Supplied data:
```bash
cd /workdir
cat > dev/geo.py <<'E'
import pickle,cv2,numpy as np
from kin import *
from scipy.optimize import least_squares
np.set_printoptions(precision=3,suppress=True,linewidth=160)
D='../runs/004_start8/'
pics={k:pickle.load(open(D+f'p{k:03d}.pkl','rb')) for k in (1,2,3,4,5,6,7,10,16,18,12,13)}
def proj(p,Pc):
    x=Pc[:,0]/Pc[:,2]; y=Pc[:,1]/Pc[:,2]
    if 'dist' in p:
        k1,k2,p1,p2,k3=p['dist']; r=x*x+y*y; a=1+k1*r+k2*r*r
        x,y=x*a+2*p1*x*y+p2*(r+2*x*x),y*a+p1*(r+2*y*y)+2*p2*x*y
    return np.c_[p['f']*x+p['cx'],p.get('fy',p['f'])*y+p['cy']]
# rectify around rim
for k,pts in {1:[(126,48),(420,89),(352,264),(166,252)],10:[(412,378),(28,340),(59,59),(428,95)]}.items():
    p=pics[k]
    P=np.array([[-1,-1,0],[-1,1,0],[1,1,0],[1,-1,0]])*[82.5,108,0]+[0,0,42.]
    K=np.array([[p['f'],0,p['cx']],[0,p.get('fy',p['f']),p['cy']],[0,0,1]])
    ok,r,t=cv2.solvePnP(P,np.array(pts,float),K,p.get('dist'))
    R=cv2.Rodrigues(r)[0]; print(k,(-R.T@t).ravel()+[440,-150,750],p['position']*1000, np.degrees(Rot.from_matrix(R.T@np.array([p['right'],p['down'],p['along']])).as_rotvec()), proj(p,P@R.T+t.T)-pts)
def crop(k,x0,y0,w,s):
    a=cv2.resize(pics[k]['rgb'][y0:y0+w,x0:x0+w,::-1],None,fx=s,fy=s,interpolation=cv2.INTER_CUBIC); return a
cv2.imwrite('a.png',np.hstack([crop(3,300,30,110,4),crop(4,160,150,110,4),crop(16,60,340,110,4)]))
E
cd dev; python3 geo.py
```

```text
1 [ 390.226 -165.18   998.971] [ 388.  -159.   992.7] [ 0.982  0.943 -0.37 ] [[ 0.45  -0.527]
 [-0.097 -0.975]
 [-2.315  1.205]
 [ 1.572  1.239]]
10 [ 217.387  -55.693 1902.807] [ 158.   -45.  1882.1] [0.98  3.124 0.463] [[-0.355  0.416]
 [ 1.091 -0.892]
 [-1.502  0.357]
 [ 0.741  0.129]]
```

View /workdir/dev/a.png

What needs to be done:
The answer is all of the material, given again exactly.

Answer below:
```bash
cd /workdir
cat > dev/geo.py <<'E'
import pickle,cv2,numpy as np
from kin import *
from scipy.optimize import least_squares
np.set_printoptions(precision=3,suppress=True,linewidth=160)
D='../runs/004_start8/'
pics={k:pickle.load(open(D+f'p{k:03d}.pkl','rb')) for k in (1,2,3,4,5,6,7,10,16,18,12,13)}
def proj(p,Pc):
    x=Pc[:,0]/Pc[:,2]; y=Pc[:,1]/Pc[:,2]
    if 'dist' in p:
        k1,k2,p1,p2,k3=p['dist']; r=x*x+y*y; a=1+k1*r+k2*r*r
        x,y=x*a+2*p1*x*y+p2*(r+2*x*x),y*a+p1*(r+2*y*y)+2*p2*x*y
    return np.c_[p['f']*x+p['cx'],p.get('fy',p['f'])*y+p['cy']]
# rectify around rim
for k,pts in {1:[(126,48),(420,89),(352,264),(166,252)],10:[(412,378),(28,340),(59,59),(428,95)]}.items():
    p=pics[k]
    P=np.array([[-1,-1,0],[-1,1,0],[1,1,0],[1,-1,0]])*[82.5,108,0]+[0,0,42.]
    K=np.array([[p['f'],0,p['cx']],[0,p.get('fy',p['f']),p['cy']],[0,0,1]])
    ok,r,t=cv2.solvePnP(P,np.array(pts,float),K,p.get('dist'))
    R=cv2.Rodrigues(r)[0]; print(k,(-R.T@t).ravel()+[440,-150,750],p['position']*1000, np.degrees(Rot.from_matrix(R.T@np.array([p['right'],p['down'],p['along']])).as_rotvec()), proj(p,P@R.T+t.T)-pts)
def crop(k,x0,y0,w,s):
    a=cv2.resize(pics[k]['rgb'][y0:y0+w,x0:x0+w,::-1],None,fx=s,fy=s,interpolation=cv2.INTER_CUBIC); return a
cv2.imwrite('a.png',np.hstack([crop(3,300,30,110,4),crop(4,160,150,110,4),crop(16,60,340,110,4)]))
E
cd dev; python3 geo.py
```

```text
1 [ 390.226 -165.18   998.971] [ 388.  -159.   992.7] [ 0.982  0.943 -0.37 ] [[ 0.45  -0.527]
 [-0.097 -0.975]
 [-2.315  1.205]
 [ 1.572  1.239]]
10 [ 217.387  -55.693 1902.807] [ 158.   -45.  1882.1] [0.98  3.124 0.463] [[-0.355  0.416]
 [ 1.091 -0.892]
 [-1.502  0.357]
 [ 0.741  0.129]]
```

View /workdir/dev/a.png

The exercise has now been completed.